Modern Australian
The Times

Joel Fitzgibbon quits Labor frontbench but not his fight over the party's climate policy

  • Written by Michelle Grattan, Professorial Fellow, University of Canberra

Opposition resources spokesman Joel Fitzgibbon has quit the frontbench, accusing Labor of talking too much about issues like climate change and not enough about the needs of its traditional base.

Fitzgibbon told a news conference Labor should wait for Prime Minister Scott Morrison to set a medium-term emissions reduction target and then consider backing it.

Although he said he’d planned to step down from the frontbench 18 months after the election – and had told Labor leader Anthony Albanese some months ago he would do so before Christmas – the timing couldn’t be worse for his leader.

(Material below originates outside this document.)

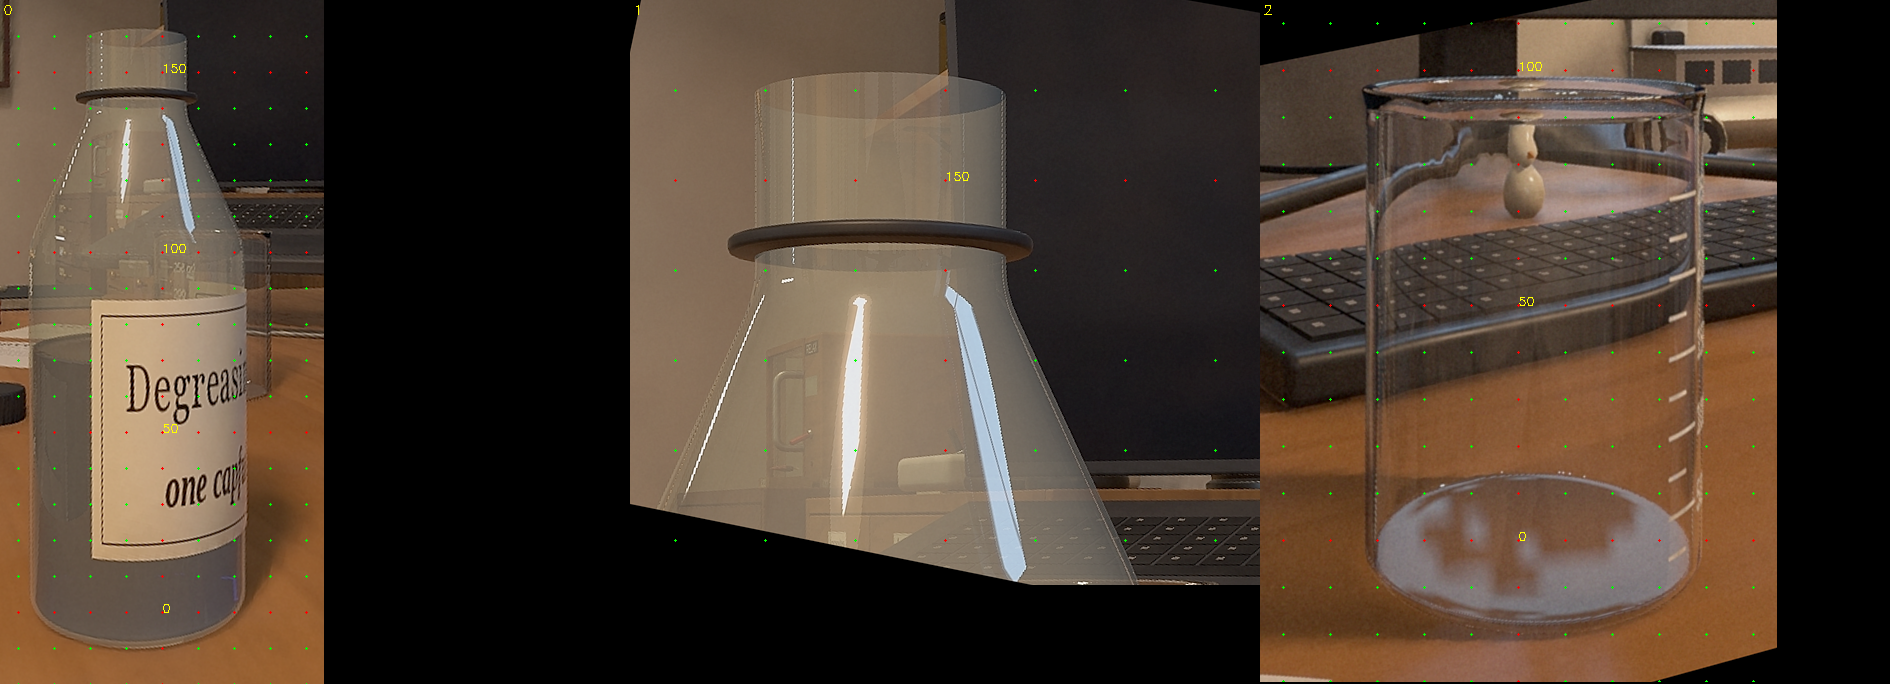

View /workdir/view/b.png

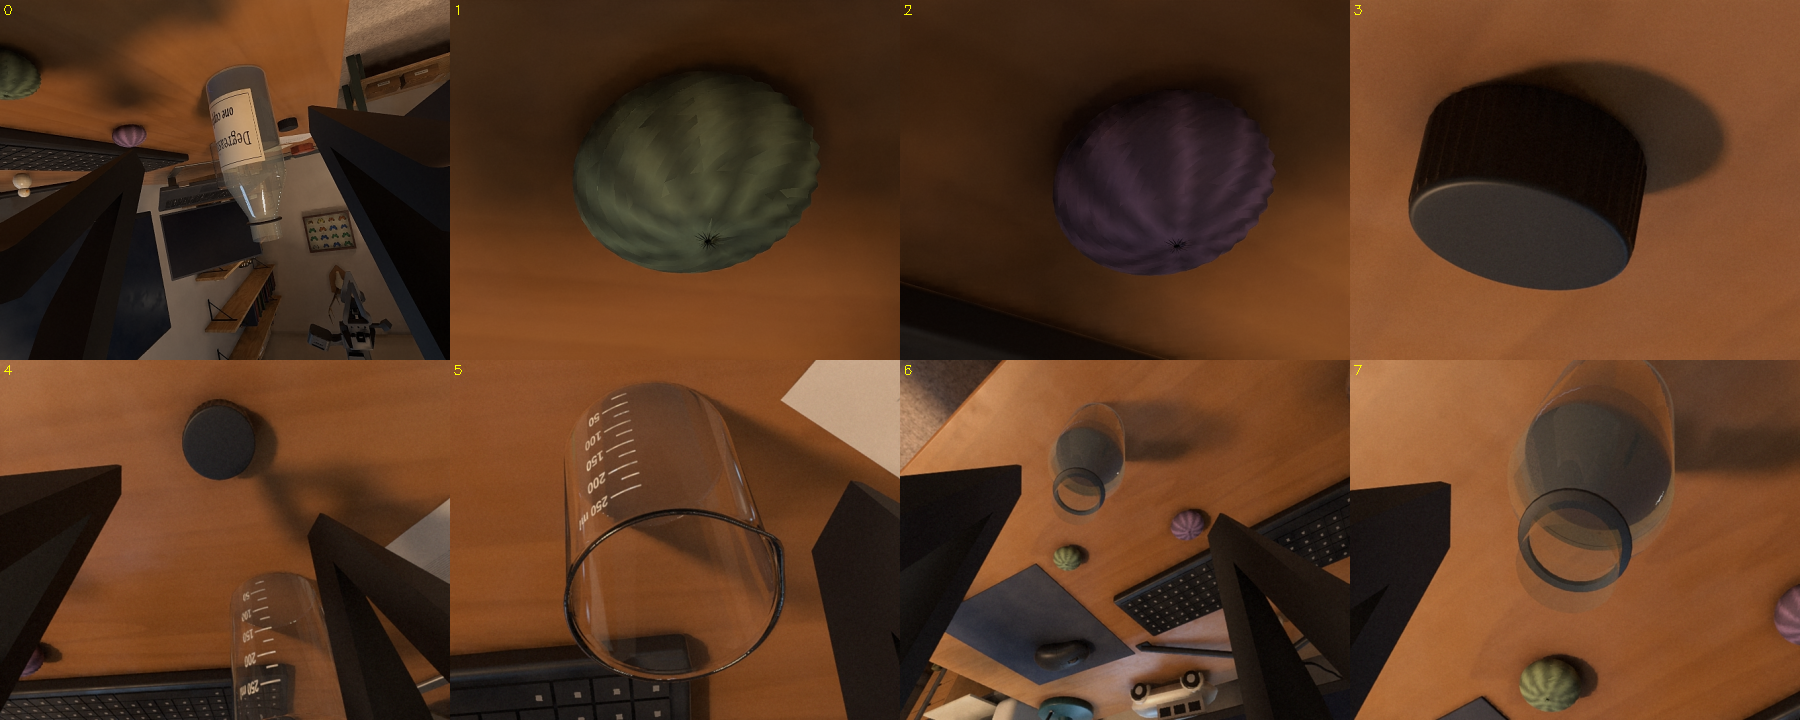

It undermines Albanese’s push to use Democratic presidential candidate Joe Biden’s victory in the US election to ramp up Labor’s attack on the government over climate policy.

Fitzgibbon’s exit from the shadow ministry follows his increasingly outspoken public campaign – which has infuriated many colleagues and caused serious friction with climate spokesman Mark Butler – to push Labor’s climate and energy policy towards the centre.

The tensions between Fitzgibbon and Butler forced the shadow cabinet recently to settle an agreed set of words on the party’s position on gas, to contain public differences on that issue.

At the weekend, Fitzgibbon, who is from the NSW right, sent a thinly veiled warning to his party, saying “this idea that a Biden victory is a vindication of all those who want to set Australia on a path to slower economic growth and large job losses is delusional”.

Fitzgibbon’s behaviour came under fire at a Monday meeting of left caucus members. Shadow cabinet’s meeting on Monday night saw an ugly shouting match involving Albanese, Fitzgibbon and shadow attorney-general Mark Dreyfus, who attacked Fitzgibbon.

Fitzgibbon will be replaced on the frontbench and in the agriculture and resources post by the NSW right’s Ed Husic, who was squeezed out of a frontbench position after the election to accommodate Kristina Keneally.

Fitzgibbon affirmed his support for Albanese’s leadership, saying he would lead to the election. But with some in caucus restless at Albanese’s failure to cut through, there is always a risk of leadership destabilisation.

Indeed, muttering about leadership grew through Tuesday, as the government sought to capitalise on the turmoil in Labor.

At Tuesday’s caucus, Albanese moved a motion recognising Fitzgibbon’s service.

Fitzgibbon said that since the election “I’ve been trying to put labour back into the Labor Party. Trying to take the Labor party back to its traditional roots, back to the Labor party I knew when I first became a member 36 years ago.”

“I think the Labor party has been spending too much time in recent years talking about issues like climate change - which is a very important issue - and not enough time talking about the needs of our traditional base.”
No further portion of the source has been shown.